Glycocalyx Curving the Membrane: Forces Emerging from the Cell Exterior

Abstract

Morphological transitions are typically attributed to the actions of proteins and lipids. Largely overlooked in membrane shape regulation is the glycocalyx, a pericellular membrane coat that resides on all cells in the human body. Comprised of complex sugar polymers known as glycans as well as glycosylated lipids and proteins, the glycocalyx is ideally positioned to impart forces on the plasma membrane. Large, unstructured polysaccharides and glycoproteins in the glycocalyx can generate crowding pressures strong enough to induce membrane curvature. Stress may also originate from glycan chains that convey curvature preference on asymmetrically distributed lipids, which are exploited by binding factors and infectious agents to induce morphological changes. Through such forces, the glycocalyx can have profound effects on the biogenesis of functional cell surface structures as well as the secretion of extracellular vesicles. In this review, we discuss recent evidence and examples of these mechanisms in normal health and disease.

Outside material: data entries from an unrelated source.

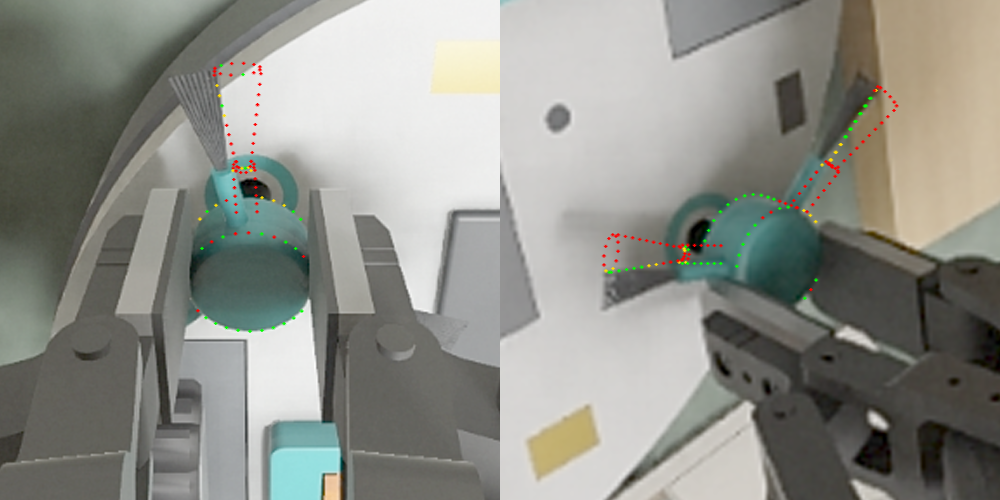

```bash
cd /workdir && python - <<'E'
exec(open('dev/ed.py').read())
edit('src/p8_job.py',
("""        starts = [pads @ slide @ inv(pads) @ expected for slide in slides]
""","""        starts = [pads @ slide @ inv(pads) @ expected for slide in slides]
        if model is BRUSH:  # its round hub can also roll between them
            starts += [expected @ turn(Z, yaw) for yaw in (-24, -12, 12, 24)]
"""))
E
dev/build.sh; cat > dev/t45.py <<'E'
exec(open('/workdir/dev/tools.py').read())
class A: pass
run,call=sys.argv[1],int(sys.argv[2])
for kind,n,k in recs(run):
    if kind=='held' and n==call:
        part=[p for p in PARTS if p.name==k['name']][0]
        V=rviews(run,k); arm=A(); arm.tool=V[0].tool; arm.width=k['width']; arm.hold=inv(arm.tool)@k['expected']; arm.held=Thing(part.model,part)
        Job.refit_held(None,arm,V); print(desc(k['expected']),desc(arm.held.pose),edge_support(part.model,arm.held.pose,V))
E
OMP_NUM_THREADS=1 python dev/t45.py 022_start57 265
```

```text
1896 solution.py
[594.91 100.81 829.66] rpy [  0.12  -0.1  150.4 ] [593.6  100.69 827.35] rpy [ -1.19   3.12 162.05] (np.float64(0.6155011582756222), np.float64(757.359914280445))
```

Keywords: cancer; cell shape; glycocalyx; membrane morphology; microvesicle; mucin.

Figure 1

The molecular crowding of glycopolymers bends membranes outward into a plethora of shapes.(a) Unstructured glycopolymers such as mucin and hyaluronan (HA) are anchored to the cell surface. Increasing polymer density achieves the coverage necessary for molecular crowding. (b) Estimates of the energetic driving forces and two-dimensional tangential pressures in a theoretical mucin 1 (MUC1) brush on a flat segment of membrane. The free energy per area of the brush is normalized by the thermal energy, k_BT. Complete details of the theoretical model and parameter estimates are in Gandhi et al. (2019). (c, top) Steric interactions between crowded polymers exert increasing pressure to bend a flat surface into blebs and tubular membrane protrusions that pearl or vesiculate tips to release microvesicles. (Bottom) Micrographs showing examples of these cell morphologies. Figure adapted with permission from Shurer et al. (2019).

Figure 2

Microvesicle release from membrane protrusions. (a) Electron micrograph and diagrams depict the presence of an actin core in glycocalyx-coated tubular membrane protrusions. Upon cytoskeletal depolymerization, pressures from the glycocalyx can vesiculate protrusion tips or undulate protrusions. Protrusions with vesiculated tips may be stabilized by actin retained at the base. Myosin accumulation at protrusion tips can mediate membrane fissure for microvesicle release. Alternatively, the spontaneous fissure of undulating protrusions can lead to microvesicle release. (b) Fluorescence image shows myosin accumulation at the vesiculated tips of hyaluronan synthase 3 (HAS3)-induced tubular protrusions. (c) Protrusion undulation and pearled morphologies have been observed for mucin 1 (MUC1)-mediated processes, as depicted in this scanning electron micrograph. Figure adapted with permission from Koistinen et al. (2015) and Shurer et al. (2019).

Figure 3

Glycolipid-induced membrane structures. (a) Glycolipid clustering induces outward membrane protrusions for neurite outgrowth. Major bilayer-forming lipids such as phosphatidylcholine (PC) have a cylindrical shape (orange). The membrane bends away from large headgroups that shape glycolipids such as GM1 into a cone (pink). Factors such as matrix proteins bind glycolipids to induce curvature. PC is depicted with a choline (gray) headgroup, while GM1 is depicted with a headgroup of five sugar monomers (blue, yellow, and purple). (b) Glycolipids organized by carbohydrate-binding proteins (lectins) can bend membranes inward to form clathrin-independent endocytic buds and tubules. (Left) Glycolipid binding to the pentameric toxin subunit B (TxB) of Shiga and cholera toxins and polyomavirus SV40 VP1 causes membrane curvature. Glycolipid-TxB/VP1 complexes are clustered by membrane fluctuation and induce lipid compression and reorganization for tubulation. (Right) Endogenous galectin-3 first binds cargo glycoproteins before oligomerization occurs for binding glycolipids and inducing membrane bending for endocytosis.